To me it seems natural that the Conservative Party should be a party committed to liberty and choice. Under Margaret Thatcher we became more explicitly economic liberals, believing that people should be allowed to spend more of what they earn, and should have fewer economic decisions dictated to them by government. I believe it entirely logical and natural that we should also be the party of social liberalism. We should have no more desire to tell people how to live their lives than to tell them how to spend their money.

I admit that there is a contrary tradition of authoritarianism in the Conservative Party. That’s why this debate is a difficult one for Tories. As time passes, however, it seems to me less and less plausible to put our emphasis on that authoritarian tradition. Iain Duncan Smith’s party conference speech last month recognised that, I think, when he urged the party to understand how life in Britain is lived today, not twenty years ago; and his statement last week talked of his wish to take the whole party with him in his thinking.

Perhaps few of the people in the know – the Kremlinologists of British politics – would now dispute that the Party is changing. One challenge the Party faces is to make that clear to the masses, who do not study things so closely. When Labour was undergoing its changes in Opposition, it found that it had, figuratively, to erect neon signs saying that it had become different. The debate over Clause 4 was in the strict sense unnecessary.
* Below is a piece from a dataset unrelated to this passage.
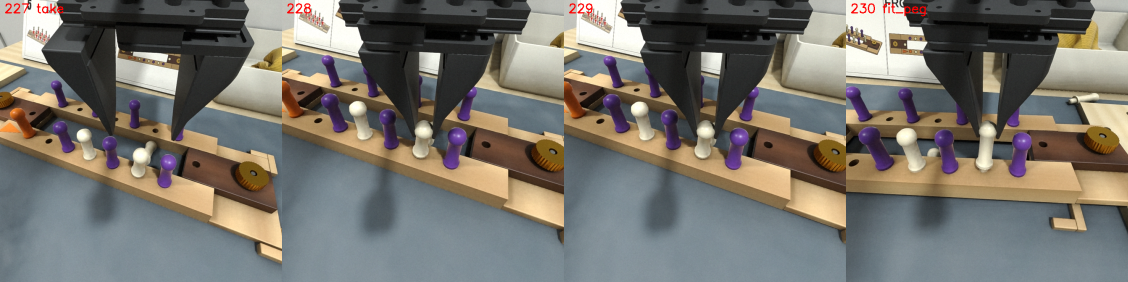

It was a fossil of a clause that made no difference to real life, to the Labour Party or what its policies might be. But the struggle to remove it provided a cliff-hanger, and then a victory for the leadership. Once that debate had been won, no one ever again seriously questioned whether Labour was new or old. But for good measure they added something highly counter-intuitive. During the election campaign they announced that if, in order to stick to Conservative spending plans, they had to privatise air traffic control, they would do so. Wow. What a clear way to show that they had changed.

The lesson I learn from Labour is not that the Conservatives need to have the same policies as they, but that the methodology – doing things that are counter-intuitive and making everything that you say and do consistent with the new message – is something to emulate.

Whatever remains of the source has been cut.